Logs matter just as much as code. When a request fails at 2 a.m., nobody wants to read raw C++ traces for half an hour. The service log should show a request ID, the operation name, the result, the time spent, and a clear failure reason. Keep private data out of logs, but leave enough detail so the team can tell the difference between bad input, a timeout, and a library bug.
Load tests should try the annoying cases, not only the happy path. Run normal traffic, then slow the library down on purpose. Add short spikes. Hold some calls open longer than usual. Old code often works fine at average load and then falls apart when one slow call blocks a pool, fills a queue, or pushes retries into a loop.

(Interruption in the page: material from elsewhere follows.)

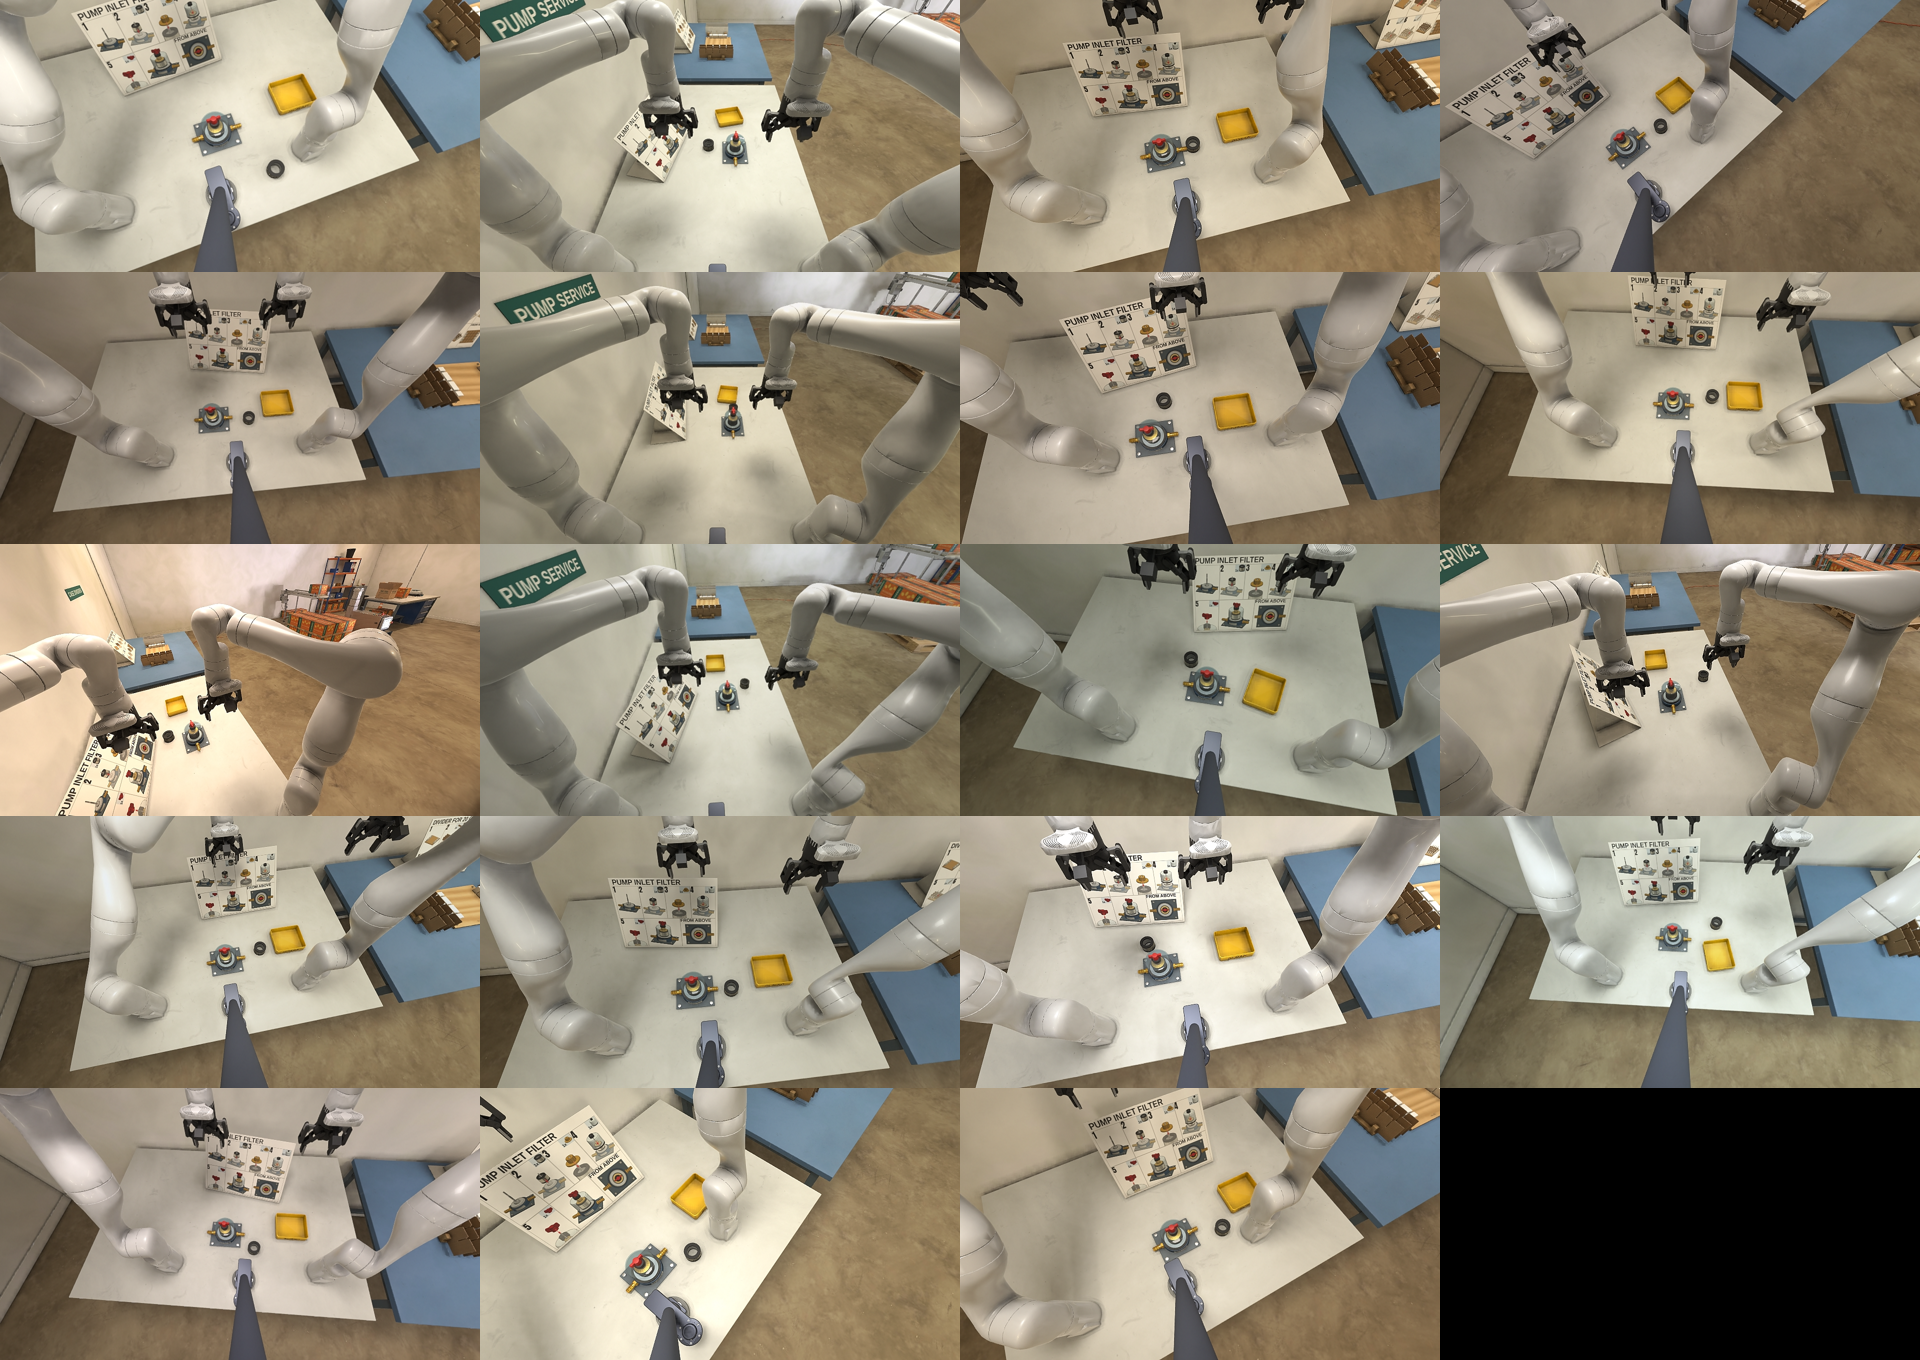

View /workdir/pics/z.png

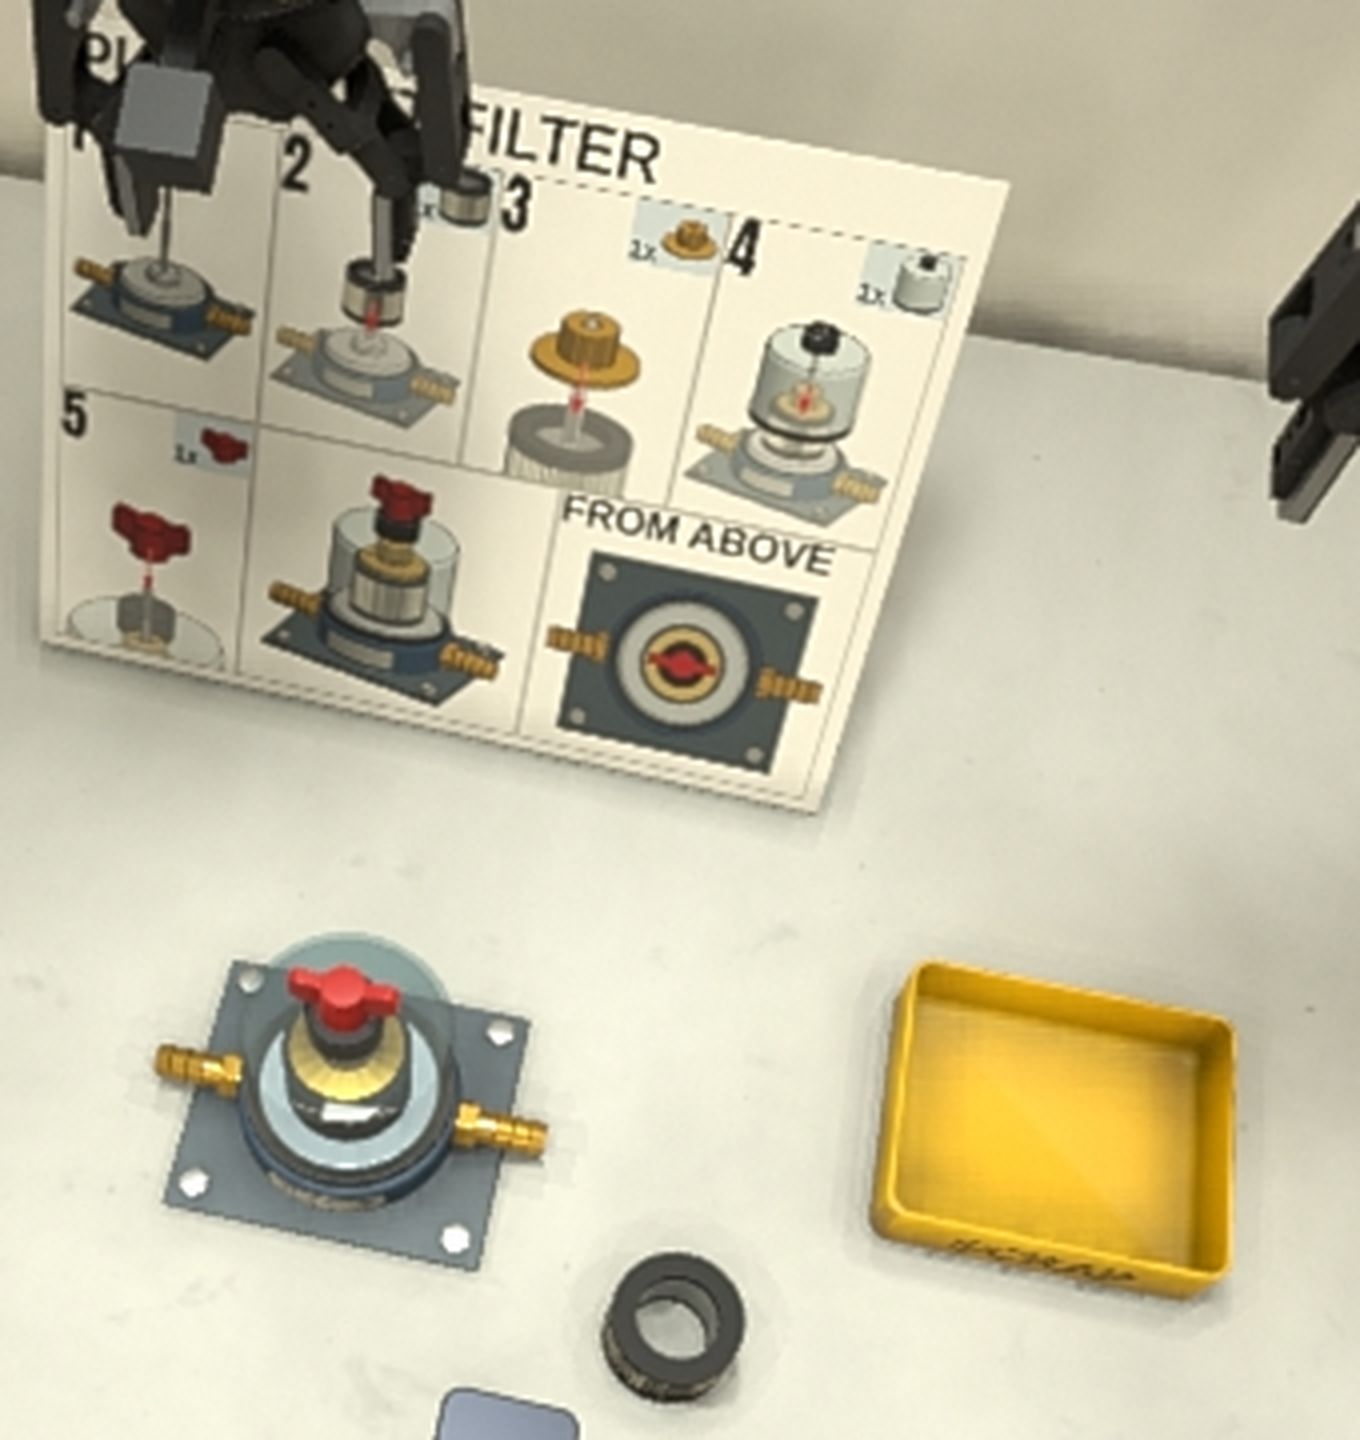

Rollback needs the same level of care. If the new wrapper writes data in a new format, make sure the old path can still read it, or keep the old format until the release settles. If the wrapper changes side effects, such as billing, message sending, or state transitions, prove that the team can turn it off without duplicate actions or lost records.
A small release checklist helps:
- One person can explain the interface, inputs, outputs, and failure rules in plain language.
- Logs show request, result, timing, and failure reason with stable IDs.
- Load tests include slow calls, retries, queue pressure, and traffic spikes.
- Rollback works without losing data or repeating side effects.
- One team owns bug fixes, version bumps, and library changes after launch.
That last point saves a lot of pain. Shared ownership sounds polite, but it usually means nobody fixes the wrapper fast. Pick one team. Give them the pager, the version plan, and the final say on interface changes.
This is the sort of release discipline Oleg Sotnikov pushes in AI-first and mixed-stack systems: keep the interface small, make failures obvious, and keep recovery boring. Boring releases are the goal.
What to do next
Start small. In most teams, the fastest win with C++ modules in a service stack comes from one painful library, not a broad cleanup plan. Pick the library that slows releases, breaks builds, or makes every new service harder to ship.
Do not add features yet. First, draw a narrow interface around that library and freeze it for the first release. If the team changes the wrapper every week, nobody learns where the real boundary should be.
A short checklist keeps this practical:
- Choose one library with clear business value and frequent friction.
- Define the smallest interface that the service actually needs.
- Keep the old code inside the wrapper, even if it feels awkward at first.
- Write down what the wrapper owns, and what stays in the legacy side.
- Ship one real use case before you wrap anything else.
That written boundary matters more than teams expect. A simple note in the repo can save hours of argument later. Keep it plain: which data types may cross the boundary, which errors the wrapper returns, which memory rules stay hidden, and which parts of the old library nobody should call directly anymore.
If the boundary feels messy, that is a signal, not a failure. Sometimes the library exposes too much state. Sometimes the service asks for too many special cases. When that happens, resist the urge to redesign everything. Cut the first version down until one team can support it without guessing.
A small example helps. If a legacy pricing library touches files, global config, and custom string types, do not expose all of that to a new service. Wrap it in a small request and response shape, keep file handling inside, and return plain errors the service can log and retry. That is often enough to make the code safer without touching the pricing logic itself.
If your team keeps circling around the boundary, an outside review can save time. Oleg Sotnikov works as a Fractional CTO and helps companies modernize software without wasting months on rewrites. He can review the interface, call out rollout risks, and help your team decide what should stay inside the wrapper and what should move out later.
After the first wrapper proves itself in production, repeat the pattern. Not everywhere. Just where the pain is real.